What the Kebab Awards Tell Us About Immigration and Its Unpredictable Benefits

Kebabs: a symbol of the unpredictable benefits of immigration. Public domain

Like a lot of journalists, I spent Sunday night downing free booze in a gaudy ballroom at a swanky awards ceremony. The difference is that where others were slinking around LA's Dolby Theatre for the 89th Academy Awards trying to work out who Ryan Gosling's mystery date was, I was at an almost-as-prestigious prize: the fifth annual British Kebab Awards in London.

A baffling blend of glitz and garlic mayonnaise, the awards, which celebrate the country's best Turkish restaurants, kebab vans and other purveyors of grilled meats, are much too mad to sum up in a sentence. They are also probably the only high-profile Westminster function to give you a take-home gift bag containing chili sauce.

But they carry serious clout, too: The awards' in-house magazine includes messages of support from Prime Minister Theresa May and opposition leader Jeremy Corbyn. The industry they celebrate, founded by Turkish immigrants who opened the first British kebab house, called Istanbul Restaurant, in Soho during the Second World War, is now worth about £2.8 billion annually. The doner kebab, in Britain at least, is an inebriation institution; posher grilled kebabs are popular hipster fodder.

By coincidence, the awards fell on the same day as a Sunday Times story on the British government's plans for a new immigration policy. According to the report, the government is considering giving the migration advisory committee the power to determine how many visas need to be issued each year for workers on an industry by industry basis. This is alongside plans to limit the benefits for migrants, the paper says.

The reported plans would mean moving toward a much more controlled approach to immigration, where people are invited to come to the country only insofar as they can slot into gaps not filled by Brits.

Whether the story ends up confirmed in every detail, it seems near-certain that after Brexit, a vote in large part driven by opposition to uncontrolled immigration, the government will work to more tightly plan and control flows of immigrants into Britain. That bureaucratic impulse runs strongly against the free-market bent of many on the British right. As a center-right critic, former Conservative advisor Garvan Walshe said in a sarcastic Twitter rant on the topic: "What do we want? Central planning! When do we want it? Under a Tory government!"

But the kebab shop, like its fellow immigrant-fuelled industry, the British-Indian curry house, speaks to an important truth about immigration: that its biggest benefits are often unpredictable, stealing upon the host society by surprise.
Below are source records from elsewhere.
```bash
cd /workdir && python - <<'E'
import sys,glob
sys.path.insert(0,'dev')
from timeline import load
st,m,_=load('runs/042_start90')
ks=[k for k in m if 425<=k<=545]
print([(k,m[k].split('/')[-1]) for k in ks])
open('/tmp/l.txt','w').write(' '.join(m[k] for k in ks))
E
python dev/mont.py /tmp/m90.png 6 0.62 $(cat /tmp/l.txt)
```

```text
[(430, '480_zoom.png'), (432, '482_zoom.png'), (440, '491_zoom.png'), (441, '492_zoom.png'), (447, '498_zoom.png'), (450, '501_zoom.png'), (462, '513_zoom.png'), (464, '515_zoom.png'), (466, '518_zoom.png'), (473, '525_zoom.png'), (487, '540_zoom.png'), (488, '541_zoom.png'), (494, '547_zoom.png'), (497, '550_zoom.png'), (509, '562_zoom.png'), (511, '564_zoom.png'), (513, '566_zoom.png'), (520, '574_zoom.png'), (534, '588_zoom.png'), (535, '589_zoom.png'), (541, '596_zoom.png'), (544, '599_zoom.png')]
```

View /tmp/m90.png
As the libertarian economist Kristian Niemietz put it in a blog in the run-up to last year's Brexit referendum critiquing a "points based" immigration system: "The implicit assumption that immigrants come here to fill vacancies, that is, to satisfy a demand which is already there, but currently unfulfilled, can also be challenged…Indian food has become part of the staple diet in the U.K., but in the 1950s, no points-based system would have detected an unfulfilled demand for chicken tikka masala and lamb rogan josh." If I were a food writer, I'd take a punt on Polish food—hearty, cheap, and cooked by the U.K.'s largest foreign-born community—being the next big thing.

As the government has scrambled to introduce immigration controls, its main concern has been to soothe fears from industries that rely heavily on migrant labour, ranging from high-skilled tech to low-skilled agriculture. With a sector-based visa plan, a points-based system, or a similarly tightly managed approach, overall numbers can come down, while ensuring, at least in theory, that jobs don't go unfilled.

But freer immigration regimes bring benefits you can't imagine in advance and that you therefore wouldn't miss if they didn't materialize. A tightly closed Britain might miss out on all sorts of pleasures it never knew existed. In the rush to take back control, Britain's government shouldn't forget that there's something inherently uncontrollable, or at least unpredictable, about immigration and its benefits.